Need a way of conforming to the EU “Cookie Directive”? (continued)

Earlier in the week, I took another look at the EU Cookie Directive and suggested some resources for further investigation. Thanks then to reader Ollie Morcom, who pointed me towards a very neat solution (my least favourite word, but one which is correct in this case) for “cookie law compliance”. It’s called Cookie Control, and it’s the brainchild of an online marketing agency in Edinburgh called CIVIC. Cookie Control puts up an unintrusive information panel telling visitors about the presence of cookies on your website, and enables you to get a visitor’s explicit consent for the use of cookies on their computer. As the creators say, it “represents a good first step towards legislative compliance”, and even if it’s not exhaustively implementing the requirements of the legislation, it’ll put you far enough ahead of the majority of other companies that you needn’t have any worries about being singled out for legal aggravation.

So you’re going to ask “what does it look like then?”. Well, we installed it on the BMON website yesterday, so you should have seen the pop-up panel here. If not, you can call it up with the little icon bottom left. And here’s the good thing: for a templated site (including one run by a content management system), it was really easy (for that, read cheap!) to implement. Your website designer/manager shouldn’t have any problem.

15 thoughts on “Need a way of conforming to the EU “Cookie Directive”? (continued)”

  1. Looks to be an elegant solution …except perhaps fading out the cooking warning panel before any positive action has been taken by the viewer is not a good idea. Because of this I doubt whether it will conform.

  2. Peter: someone’s just emailed me with exactly the opposite findings. The fun of browsers, indeed.

    Graham: I get your point, although they can click on the orange icon to get it back. But I’m not sure it really matters. To be honest, this solution at least shows you’re trying to conform to this largely unworkable, unfriendly and misguided piece of legislation, and that alone will put you ahead of 95% of businesses, which ought to be enough. You know the old joke: two guys are camping when a bear suddenly comes out and growls. One of them starts putting on his tennis shoes. The other says: “What are you doing? You can’t outrun a bear!” to which the first replies: “I don’t have to outrun the bear, I just have to outrun you!”

  3. Chris: Thanks for the mention of Content Control – it’s great to see it being discussed!

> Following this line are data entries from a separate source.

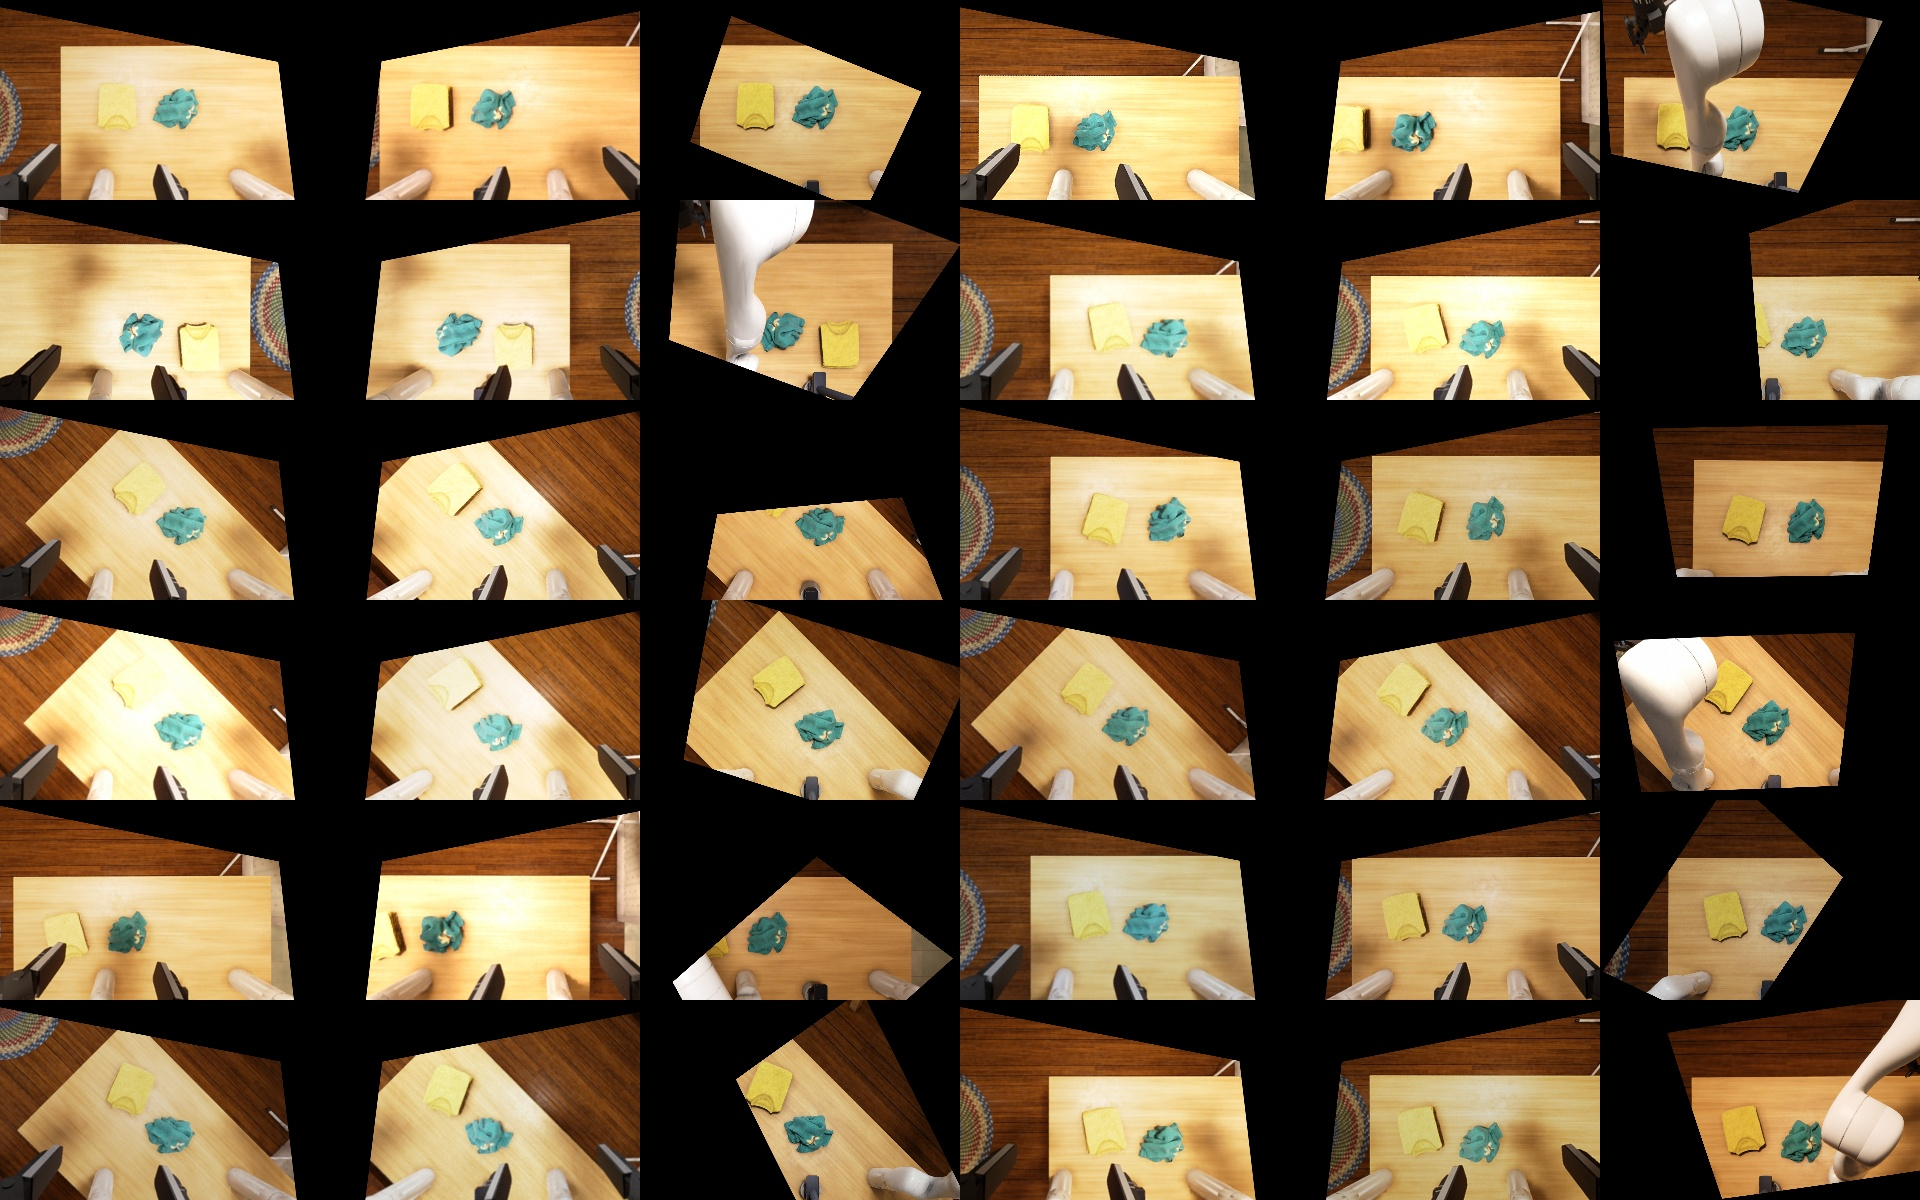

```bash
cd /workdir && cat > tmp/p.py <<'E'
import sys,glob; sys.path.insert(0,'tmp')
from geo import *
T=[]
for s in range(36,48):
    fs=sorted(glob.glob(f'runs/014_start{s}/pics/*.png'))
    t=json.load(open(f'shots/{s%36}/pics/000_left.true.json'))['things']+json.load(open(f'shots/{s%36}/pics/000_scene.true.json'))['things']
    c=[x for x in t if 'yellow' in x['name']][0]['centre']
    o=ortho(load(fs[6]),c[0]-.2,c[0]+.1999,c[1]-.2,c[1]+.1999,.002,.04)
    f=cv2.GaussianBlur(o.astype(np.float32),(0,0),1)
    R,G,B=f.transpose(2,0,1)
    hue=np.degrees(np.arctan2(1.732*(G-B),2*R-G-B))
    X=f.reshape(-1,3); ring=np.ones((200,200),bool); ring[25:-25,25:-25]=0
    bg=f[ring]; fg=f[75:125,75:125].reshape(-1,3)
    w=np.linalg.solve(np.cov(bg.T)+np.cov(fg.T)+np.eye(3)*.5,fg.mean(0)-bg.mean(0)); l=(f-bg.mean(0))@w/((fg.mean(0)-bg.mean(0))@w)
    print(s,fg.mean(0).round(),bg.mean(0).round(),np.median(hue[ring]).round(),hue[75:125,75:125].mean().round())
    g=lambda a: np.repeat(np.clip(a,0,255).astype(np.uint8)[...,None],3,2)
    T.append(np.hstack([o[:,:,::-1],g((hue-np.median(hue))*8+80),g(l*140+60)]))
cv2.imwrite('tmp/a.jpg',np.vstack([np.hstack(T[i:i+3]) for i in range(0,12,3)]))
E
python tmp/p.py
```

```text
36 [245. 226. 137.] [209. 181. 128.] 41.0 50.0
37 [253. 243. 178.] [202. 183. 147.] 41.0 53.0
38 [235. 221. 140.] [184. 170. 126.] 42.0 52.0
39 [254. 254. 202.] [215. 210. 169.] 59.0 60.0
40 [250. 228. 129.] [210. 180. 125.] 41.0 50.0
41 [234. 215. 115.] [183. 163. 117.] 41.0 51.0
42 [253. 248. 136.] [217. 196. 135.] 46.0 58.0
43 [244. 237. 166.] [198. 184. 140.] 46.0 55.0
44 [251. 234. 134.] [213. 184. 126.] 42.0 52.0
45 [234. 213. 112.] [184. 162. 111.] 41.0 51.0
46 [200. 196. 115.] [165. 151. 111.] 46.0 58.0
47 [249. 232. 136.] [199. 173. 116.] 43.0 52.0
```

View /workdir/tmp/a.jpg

    Graham: I take your point about the fade-out. We’re in the process of adding an additional configuration option enabling users to set the time on the fade-out. For maximum compliance you’ll be able to set this to something really high – several minutes if you wish. With Cookie Control we wanted to provide a tool for compliance that webmasters have full control over.

    It’s also worth bearing in mind that if you just ignore the pop up, it’ll keep coming up on every page load (if you have configured it to pop up).

    Peter: Would love to know what browser versions you used when testing – we’ve been eliminating browser issues as they come up and thought we’d caught most of them. If you let me know we’ll go and fix them.

  4. The problem when I looked into solutions like this is that you either need to store the user’s preference to not have cookies stored (how? by storing a cookie?) or infuriate users by asking them on every visit.

  5. Philip: Absolutely! It will be infuriating. But there’s no other way of doing it unless the end user is expected to start fiddling with their browser settings.

    We think Cookie Control is a bit less infuriating than some other solutions though!

    It’s also pretty ironic that we remember when someone has opted in using a cookie.

  6. Mark: The irony isn’t lost on me. Perhaps you could change the text on Cookie Control to, “This is what happens when you let bureaucrats make technology decisions”

    The only viable alternative to nagging on every visit is to require users to log in. To hell with UX, let’s throw our professional pride to the wind and comply with wonky EU policy decisions.

  7. I went to for the Cookie Control, but their site does not ask me for permissions to use cookies and then leaves cookies on my computer, one of which is named which implies tracking. I know its not law yet but shouldn’t this company have implemented it yet if they are offering a solution?

  8. I am not sure this solution will work…

    When used on my site a cookie was planted on the computer, so it does not block cookies initially. They do provide instruction about blocking cookies initially, but then I wonder how many people will see that and assume the default code is all they need.

    The cookies deposited included on for their own site.

    If we do change site code to prevent the initial download, then once we approve, the cookies that should have been loaded will not. e.g. I wonder if Google Analytics will show zero for the home page visit – unless this system then calls analytics and other tracking cookies after the user approves.

    On the code on my own site I can only see an I Accept button and no I Do Not Accept. On this site you have a Get Me Out Of Here, but maybe I would like to stay but not have cookies tracked.

    So I think it still has some things to address. If these are addressed then I dont think its clear.